SESSION DE 2010-2011

16 MARS 2011


Proposition de loi renforçant les peines prévues par la loi du 24 février 1921 concernant le trafic des substances vénéneuses, soporifiques, stupéfiantes, psychotropes, désinfectantes ou antiseptiques et de substances pouvant servir à la fabrication illicite de substances stupéfiantes et psychotropes

(Déposée par M. Bart Laeremans et consorts)


DÉVELOPPEMENTS


Dans les années soixante et septante, la drogue faisait de temps à autre l'objet d'un article de presse, mais la consommation de stupéfiants restait limitée à un groupe très marginal d'« initiés ».

Depuis, la situation a toutefois évolué rapidement de manière alarmante: en l'espace de quelques décennies, la consommation de drogue a pris l'ampleur d'un véritable fléau, qui cause des ravages dans de larges couches de la société. À défaut d'inverser cette évolution, nous risquons de léguer des problèmes quasi insurmontables aux générations du vingt et unième siècle.

Le trafic et la consommation de stupéfiants prennent en effet des proportions dramatiques, notre pays ne comptant pas moins de 20 000 toxicomanes (surtout des jeunes) consommant des stupéfiants tels que l'héroïne, la cocaïne, les amphétamines, ... La drogue constitue par ailleurs la cause directe d'une part importante de la criminalité et impose un lourd coût social à la collectivité (jeunes à problèmes, absentéisme au travail, accidents de la route, accueil des toxicomanes, soins médicaux, ...). De plus, les cartels internationaux de la drogue sont si puissants qu'ils risquent de disloquer la société, non seulement dans des pays fortement touchés comme les États-Unis et plusieurs États d'Amérique latine et d'Asie, mais aussi chez nous. Comme on le voit, il y a une foule de raisons d'étudier ce problème social d'une extrême gravité et, surtout, d'y apporter des solutions.

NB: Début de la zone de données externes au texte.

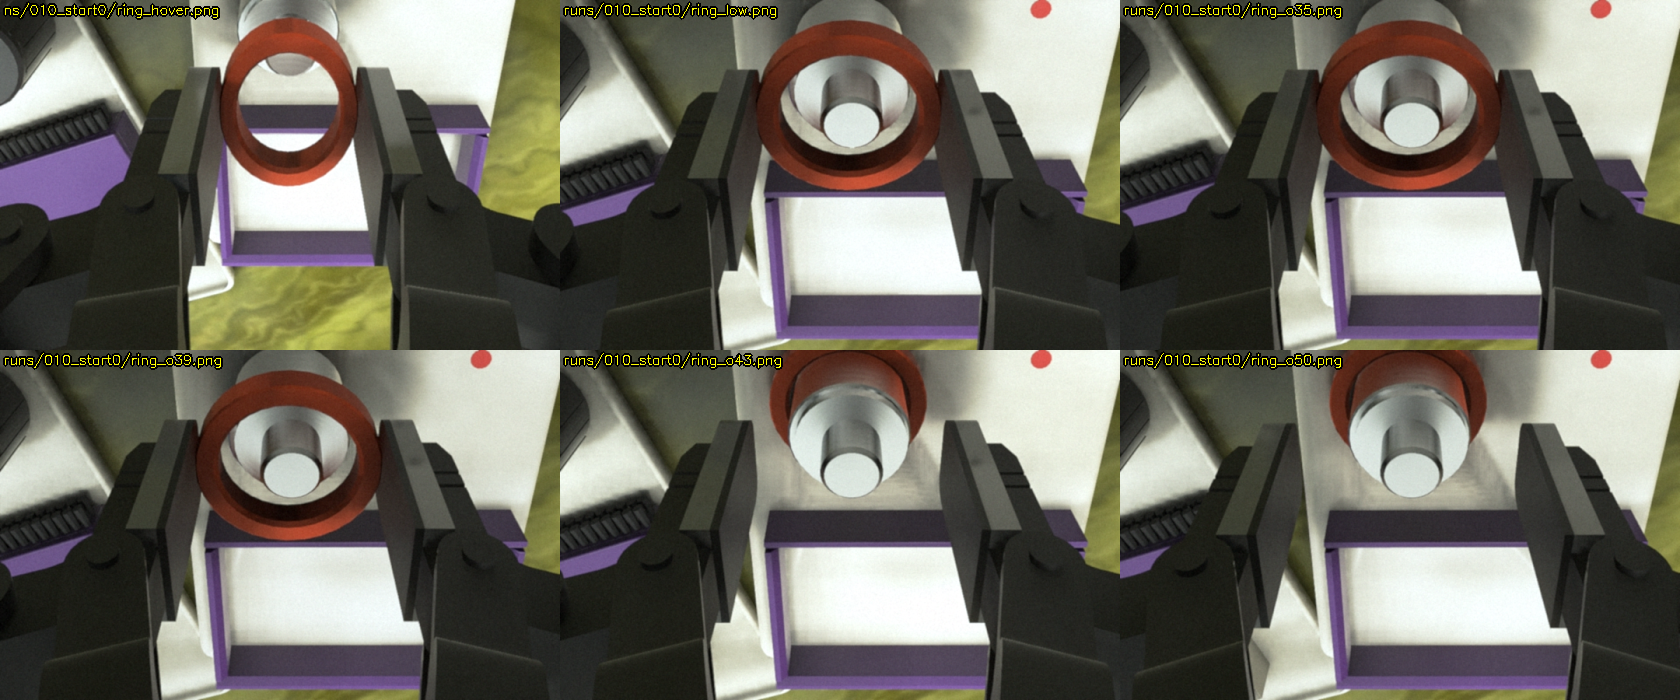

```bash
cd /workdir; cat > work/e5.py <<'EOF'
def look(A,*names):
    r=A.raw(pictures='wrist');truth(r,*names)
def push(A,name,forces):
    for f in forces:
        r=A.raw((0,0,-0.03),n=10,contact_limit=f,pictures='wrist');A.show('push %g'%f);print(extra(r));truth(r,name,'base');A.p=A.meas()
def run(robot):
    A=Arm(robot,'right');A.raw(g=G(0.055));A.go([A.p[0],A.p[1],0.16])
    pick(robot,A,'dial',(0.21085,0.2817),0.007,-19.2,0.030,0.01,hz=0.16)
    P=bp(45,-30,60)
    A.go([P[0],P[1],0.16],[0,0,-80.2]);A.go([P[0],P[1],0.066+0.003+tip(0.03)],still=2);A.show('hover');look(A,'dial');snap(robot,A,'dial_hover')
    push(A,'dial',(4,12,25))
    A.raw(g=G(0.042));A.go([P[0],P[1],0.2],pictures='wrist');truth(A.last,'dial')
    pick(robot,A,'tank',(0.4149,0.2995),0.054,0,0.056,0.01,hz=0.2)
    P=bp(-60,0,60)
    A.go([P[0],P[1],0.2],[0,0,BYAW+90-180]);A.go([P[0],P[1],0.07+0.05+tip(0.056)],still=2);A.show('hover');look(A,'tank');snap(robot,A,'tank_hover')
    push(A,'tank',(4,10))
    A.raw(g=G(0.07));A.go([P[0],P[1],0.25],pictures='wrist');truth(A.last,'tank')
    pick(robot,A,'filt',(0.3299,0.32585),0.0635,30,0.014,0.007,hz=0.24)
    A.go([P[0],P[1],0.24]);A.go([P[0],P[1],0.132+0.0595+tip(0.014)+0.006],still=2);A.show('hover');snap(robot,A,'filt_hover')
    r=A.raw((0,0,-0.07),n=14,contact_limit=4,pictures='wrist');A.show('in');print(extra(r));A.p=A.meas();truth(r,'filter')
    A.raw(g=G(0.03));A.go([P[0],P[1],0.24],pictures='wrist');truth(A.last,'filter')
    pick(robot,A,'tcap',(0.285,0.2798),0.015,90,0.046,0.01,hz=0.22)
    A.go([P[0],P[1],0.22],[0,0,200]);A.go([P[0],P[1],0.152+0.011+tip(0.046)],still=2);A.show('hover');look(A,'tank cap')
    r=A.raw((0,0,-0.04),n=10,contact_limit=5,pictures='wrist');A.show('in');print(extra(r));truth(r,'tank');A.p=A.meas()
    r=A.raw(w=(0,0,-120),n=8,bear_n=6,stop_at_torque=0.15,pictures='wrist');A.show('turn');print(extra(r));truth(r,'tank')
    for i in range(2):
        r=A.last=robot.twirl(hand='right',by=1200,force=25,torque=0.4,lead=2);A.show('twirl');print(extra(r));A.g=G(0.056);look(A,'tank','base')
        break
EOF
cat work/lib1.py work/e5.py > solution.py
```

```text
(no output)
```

Tous les chiffres qui ont été publiés ces dernières années indiquent que la consommation et le trafic de drogue se sont accrus dans des proportions telles qu'il n'est pas excessif de parler de « fléau ». Il ressort du rapport annuel 2010 sur « L'état de la problématique de la drogue dans l'Union européenne » de l'Observatoire européen des drogues et des toxicomanies (OEDT), établi à Lisbonne, qu'au cours de la période 1995-2007, entre 6 400 et 8 500 européens sont mort chaque année d'une overdose. Quatorze millions d'européens, soit 4,1 % de la polulation, ont un jour consommé de la cocaïne. Parmi les jeunes adultes, cette proportion atteint même 5,9 %.

On estime à environ un million le nombre d'Européens qui suivent un traitement pour des problèmes liés à la drogue

Les statistiques criminelles de la police recensent, pour 2009, 47 100 infractions liées à la drogue, dont 22 496 pour possession, 10 555 pour usage, 12 241 pour trafic et importation et exportation, 1 045 pour fabrication et 763 pour d'autres faits.

L'enquête de santé belge de 2008 est très clair en ce qui concerne l'augmentation de la consommation de drogues et toutes les conséquences personnelles et sociales qui en découlent.

On constate même aujourd'hui que des jeunes de douze-treize ans consomment déjà de la drogue, y compris en Flandre ! Les revendeurs s'enhardissent du reste de plus en plus pour « fidéliser » les jeunes. Ce groupe cible est en effet très docile et influençable. Une enquête effectuée à la côte flamande a montré que les revendeurs fournissent aux jeunes des produits stupéfiants en leur assurant que ce n'est pas de la drogue, font pression sur des enfants en groupe et forcent même, dans certains cas, des jeunes prendre de l'héroïne. « De Sleutel », une association des « Broeders van Liefde » active en matière de prévention et de traitement de la toxicomanie l'âge moyen auquel les jeunes commencent à consommer des drogues illégales était tombé, en deux ans à peine, de quinze à douze ans. La situation s'est aggravée au point que d'aucuns demandent même de faire débuter la prévention dès l'école maternelle.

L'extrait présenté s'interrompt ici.